Sin embargo hoy un sector de la sociedad, habitado por el “sujeto sujetado” que reduce la representación del acceso a los recursos, a una dimensión individual, a la meritocracia, negando los contextos y las posibilidades, lo colectivo como cualidad de lo humano, como expresión política de la humanidad misma, es decir, el sector de la antipolítica hace bandera de la versión más indigna de la negación del otro atacando todo lo que implique otras posibilidades, es común escuchar el peyorativo “los planeros”, por definición, aparente, los que viven de planes sociales.
Los planeros, y en esa categorización me incluyo, venimos del acceso a los recursos culturales a través del aporte de otros, no voy a dirimir aquí la impronta que le cabe al ser planero, es una perogrullada, una dimensión ética del valor social como garantía de derechos y de la educación como herramienta liberalizadora. Insisto, los planeros somos una inmensa mayoría que conformó las instancias de progreso de este país, básicamente.
Ejemplos sobran, y a riesgo de caer en lo muy básico, hablar de uno mismo, como parte de ese cosmos de planeros, desciendo de inmigrantes italianos y de los conquistadores que saquearon estas tierras, sector de periferia pobre en un pueblo tradicional del interior de Argentina. Mi transcurrir de derechos lo generó un plan social: la Escuela Pública, con educadores pagados por todos los argentinos, mi infancia desde el nivel inicial en la Escuela N° 53 Yapeyú, y la Escuela N° 2 Coronel Lorenzo Barcala hasta la universidad pública. Ese sistema me ha dado estabilidad laboral, obra social, aportes jubilatorios, vacaciones pagas, acceso a recursos culturales y necesidades básicas satisfechas, sí, soy uno de los tantos planeros, a lo que sumo el carácter genético de la mezcla, ser negro, dicho así, mirando el espejo de las valoraciones de la antihumanidad: soy “un negro planero”.
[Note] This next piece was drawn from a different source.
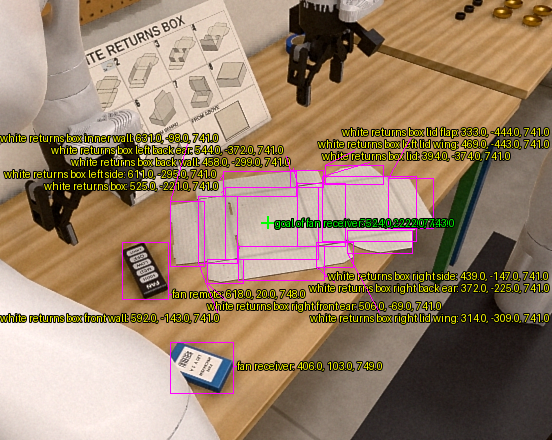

No es ningún descubrimiento, al menos no para mí. Se llama conciencia de clase, asumirlo implica tomar posiciones por aquello que es justo, tan justo que por esencia promueve derechos y posibilidades, tantas, que mi abuela paterna no sabía leer, mi abuelo paterno era peón rural más allá de su apellido antiguo, no era mucho más que pobre por definición estricta, y sus nietos llegamos a la universidad, siendo la primera generación en acceder a estudios superiores.
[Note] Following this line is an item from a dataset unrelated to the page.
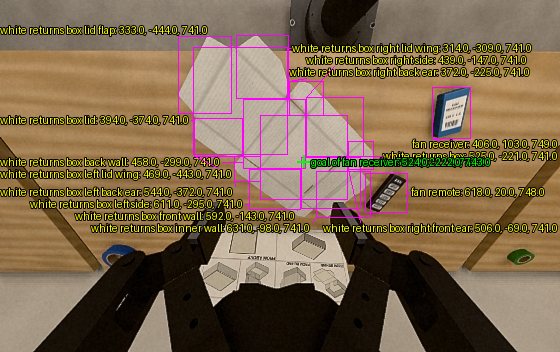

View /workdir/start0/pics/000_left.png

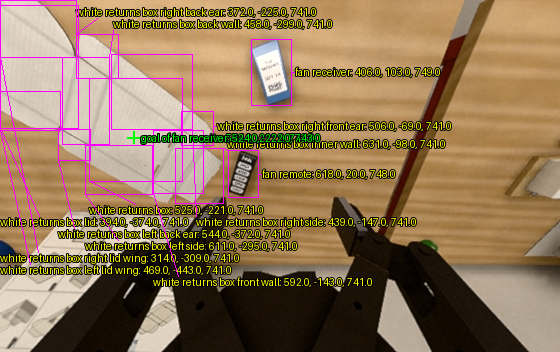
Esa generación es la que pobló de profesores, de médicos, de profesionales el sistema público, el acceso a los recursos culturales, a través de planes garantizó derechos, potenció posibilidades, cambió escenarios, cada beca, cada subsidio, se tradujo según el sector, en consumo que dinamizó la producción y por lo tanto el trabajo, cada aporte significó nuevos títulos profesionales, desarrollo intelectual de la sociedad, muchos salidos de esta dimensión de planeros, como parte de un colectivo inclusivo que posibilita la trascendencia liberadora más allá de lo individual, construyendo otras relaciones, otros escenarios menos violentos.
Esta dimensión humana del ser planero hace un sacudón en quienes se yerguen en la estanca estructura de lo antihumano, la antipolítica, los antiderechos, que no pueden ejercer por imposibilidad de aceptación ética, que la mediación del mundo sea por principio humanista, colectivo, y que necesariamente se sostenga de conocimientos, de cultura, de desarrollo y posibilidades como mandato ético. Esta humanidad consciente de su inconclusión demanda las batallas por más inclusión, por más posibilidades, por más derechos, donde nos rebele la injusticia, donde revolucione el amor al otro como causa de vida y de sus intereses como emancipación cultural y social, trascendiendo desde y hacia esa educación liberadora que supera la desventaja del haber nacido pobre.
(*) Pablo Álvarez Miorelli es docente.